Gutman‘s claims all depend on pretending that irregular war is inherently evil, that there are no rules governing unconventional war. If the YPG/J’s tactics are illegitimate, you’re delegitimizing all irregular war. You’re describing tactics practiced by every irregular leader from Collins to Mandela. You have not found evidence of actions that are considered atrocities by legitimate irregular groups: enslavement, sectarian murder, forced conversion, massacre of prisoners.
That last one, “massacre of prisoners,” is the most significant. If you know irregular war, you know that groups can’t afford to keep POWs in nice neat camps. So most of the time, they try to trade them, or kill them outright. Killing of prisoners has been documented among many groups in the Syrian War.
There’s no evidence, no claim even by Gutman that it’s been carried out by the YPG/J.
To decry the tactics of irregular militias by way of advocating high-tech bombing campaigns is Gutman’s standard MO. It’s also a particularly vile, though lucrative, form of hypocrisy.
Oddly, Gutman takes on the YPG/J’s greatest moment, Kobane — a purely conventional battle where no civilians were involved and where the Syrian Kurdish militia behaved heroically.
But look what that struggle becomes in his hands:
“In late 2014, when ISIS attacked Kobani, drawing US air strikes that killed as many as 2,000 ISIS fighters….[a]ccording to former residents, the YPG abandoned the outskirts of Kobani to ISIS without a fight, ordering residents to leave the villages they were eager to defend.”
Even by Gutman‘s very low standards, this is appalling. He accuses the YPG/J of abandoning outlying villages — a “war crime”, apparently.
Remember the siege of Kobane? Remember the situation in Syria in the winter of 2014-15?
IS was advancing on the little Kurdish border town of Kobane with a huge force, complete with all the heavy weaponry it had inherited from the collapse of the US-funded Iraqi Army. YPG/J was holding out — outnumbered, outgunned by IS, which was coming off a string of remarkable victories and considered unstoppable. After all, the much bigger, better-armed Iraqi Army had just abandoned half of Iraq to a few hundred IS troops.
And now they were closing in on Kobane. Erdogan, whose spies were helping IS, gloated in October 2014 that “Kobane is about to fall.” No one doubted him.
As the huge IS force closed in on the town, YPG/J commanders withdrew to the city, and ordered locals to pull back with them. They told civilians to flee across the border, but they themselves set up defensive positions in the town and prepared to die fighting.

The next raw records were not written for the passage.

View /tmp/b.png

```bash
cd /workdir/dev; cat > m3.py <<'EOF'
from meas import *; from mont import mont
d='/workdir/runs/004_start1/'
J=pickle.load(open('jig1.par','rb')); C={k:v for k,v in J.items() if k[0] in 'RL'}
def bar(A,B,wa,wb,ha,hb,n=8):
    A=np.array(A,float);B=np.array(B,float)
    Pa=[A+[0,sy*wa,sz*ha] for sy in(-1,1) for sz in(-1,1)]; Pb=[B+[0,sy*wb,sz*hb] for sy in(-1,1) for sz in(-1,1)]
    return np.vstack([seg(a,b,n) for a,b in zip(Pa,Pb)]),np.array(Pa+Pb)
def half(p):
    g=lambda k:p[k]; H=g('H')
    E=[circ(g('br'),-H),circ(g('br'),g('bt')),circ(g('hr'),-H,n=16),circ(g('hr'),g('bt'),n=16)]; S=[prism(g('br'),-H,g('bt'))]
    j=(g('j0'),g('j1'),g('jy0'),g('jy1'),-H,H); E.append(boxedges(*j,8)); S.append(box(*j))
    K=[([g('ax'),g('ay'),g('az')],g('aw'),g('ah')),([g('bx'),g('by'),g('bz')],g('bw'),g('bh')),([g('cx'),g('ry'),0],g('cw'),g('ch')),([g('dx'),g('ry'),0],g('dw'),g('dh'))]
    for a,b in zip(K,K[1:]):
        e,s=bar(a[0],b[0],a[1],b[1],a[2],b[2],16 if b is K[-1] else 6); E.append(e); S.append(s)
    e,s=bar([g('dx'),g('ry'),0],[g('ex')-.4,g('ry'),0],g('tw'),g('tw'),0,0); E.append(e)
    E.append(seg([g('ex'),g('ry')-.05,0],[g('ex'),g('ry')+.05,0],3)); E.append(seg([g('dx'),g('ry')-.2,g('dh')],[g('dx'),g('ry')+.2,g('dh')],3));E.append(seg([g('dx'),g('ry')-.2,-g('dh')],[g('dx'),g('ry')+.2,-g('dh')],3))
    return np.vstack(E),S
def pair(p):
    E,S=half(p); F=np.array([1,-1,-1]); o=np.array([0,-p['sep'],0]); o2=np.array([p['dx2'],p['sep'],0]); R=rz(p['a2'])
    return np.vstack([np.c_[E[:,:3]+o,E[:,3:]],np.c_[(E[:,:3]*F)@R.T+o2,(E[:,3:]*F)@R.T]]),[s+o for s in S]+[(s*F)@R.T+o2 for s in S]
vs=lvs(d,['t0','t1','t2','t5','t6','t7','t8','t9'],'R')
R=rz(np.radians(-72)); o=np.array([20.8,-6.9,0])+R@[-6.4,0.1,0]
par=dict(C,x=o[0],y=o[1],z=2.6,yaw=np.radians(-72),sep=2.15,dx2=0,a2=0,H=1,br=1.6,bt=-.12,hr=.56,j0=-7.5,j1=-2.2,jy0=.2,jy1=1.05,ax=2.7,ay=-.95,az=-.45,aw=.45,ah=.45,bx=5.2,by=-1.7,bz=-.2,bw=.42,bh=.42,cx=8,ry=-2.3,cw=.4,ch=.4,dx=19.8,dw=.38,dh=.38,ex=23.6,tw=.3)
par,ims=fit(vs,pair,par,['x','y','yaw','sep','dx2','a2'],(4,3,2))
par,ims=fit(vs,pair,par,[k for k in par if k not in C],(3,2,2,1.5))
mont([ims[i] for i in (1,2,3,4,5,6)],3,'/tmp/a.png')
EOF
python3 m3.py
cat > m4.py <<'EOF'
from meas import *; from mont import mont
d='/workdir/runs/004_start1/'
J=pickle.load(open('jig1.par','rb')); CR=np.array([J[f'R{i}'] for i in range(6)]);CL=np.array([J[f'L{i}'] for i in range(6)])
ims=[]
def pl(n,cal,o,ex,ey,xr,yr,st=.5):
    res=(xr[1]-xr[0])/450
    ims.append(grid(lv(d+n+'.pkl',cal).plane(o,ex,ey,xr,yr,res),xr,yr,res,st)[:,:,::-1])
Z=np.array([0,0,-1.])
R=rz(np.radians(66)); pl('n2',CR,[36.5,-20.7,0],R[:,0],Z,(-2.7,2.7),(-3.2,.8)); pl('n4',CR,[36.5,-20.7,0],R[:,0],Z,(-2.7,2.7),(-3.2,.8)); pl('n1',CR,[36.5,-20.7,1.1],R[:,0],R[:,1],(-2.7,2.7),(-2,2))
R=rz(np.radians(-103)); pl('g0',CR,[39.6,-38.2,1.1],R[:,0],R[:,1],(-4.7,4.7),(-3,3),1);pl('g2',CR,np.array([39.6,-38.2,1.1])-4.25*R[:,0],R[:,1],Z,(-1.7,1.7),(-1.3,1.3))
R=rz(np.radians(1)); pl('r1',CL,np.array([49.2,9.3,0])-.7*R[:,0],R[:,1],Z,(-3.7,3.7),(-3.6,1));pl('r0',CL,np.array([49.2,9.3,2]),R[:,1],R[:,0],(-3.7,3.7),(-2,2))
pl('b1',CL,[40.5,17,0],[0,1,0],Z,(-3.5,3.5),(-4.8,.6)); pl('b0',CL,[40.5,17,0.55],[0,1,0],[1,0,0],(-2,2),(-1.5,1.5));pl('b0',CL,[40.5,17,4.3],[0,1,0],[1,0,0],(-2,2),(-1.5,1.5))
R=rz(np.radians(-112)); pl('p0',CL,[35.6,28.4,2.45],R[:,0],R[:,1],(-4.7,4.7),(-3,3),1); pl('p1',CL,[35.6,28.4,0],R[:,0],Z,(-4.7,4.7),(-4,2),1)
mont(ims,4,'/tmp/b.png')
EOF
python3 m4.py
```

They did die, in huge numbers. Estimates vary, but at least 2,000 women and men of the YPG/J were killed in that battle. But they held on. They held Kobane against that formerly unstoppable IS force, and with US air support killed thousands of those slave-dealing sectarian IS fighters. IS was never the same “unstoppable” force after its defeat in Kobane. (And Turkey began to be concerned about this annoyingly undefeated Kurdish militia on its southern border which had failed to collapse on schedule.)
A great moment, one of the few truly heroic moments in our era. But not for Roy Gutman. Hey, that’s not his assignment. Gutman dismisses the Siege of Kobane with a single paragraph implying that ordering an outnumbered defending force to pull back into a central urban position, against the wishes of “former residents” of those “outlying villages,” is in some way blameworthy. Withdrawing to a central, defensible position is the obvious tactic for an outnumbered defensive force. Oh, and in passing he slanders the thousands of Syrian Kurds killed in the battle with the outright lie that it was the “US air strikes” alone that killed IS attackers, as if the defenders of Kobane somehow failed to inflict a single casualty on IS in the entire long siege.
Gutman’s lack of conscience actually frightens me a little. You’d think he’d avoid talking about the Syrian Kurds’ most heroic moments, like Kobane. Au contraire! In the second part of his Nation piece, snidely titled “America’s Favorite Syrian Militia Rules with an Iron Fist,” he takes on another of the Syrian Kurds’ most heroic actions, the liberation of Sinjar.
Again, it helps if you actually know a little about the context, because Gutman and his editors are hoping you don’t. Sinjar is a town in northwestern Iraq inhabited mostly by the Yezidi, a minority religious sect. IS overran the area in the Summer of 2014. The people of Sinjar were expecting to be protected by the peshmerga militia of the KRG (Kurdistan Regional Government) of northern Iraq. For reasons still not clear, the peshmerga fled and left the Yezidi defenseless (rumor has it that this involves PUK/KDP rivalry within the KRG.)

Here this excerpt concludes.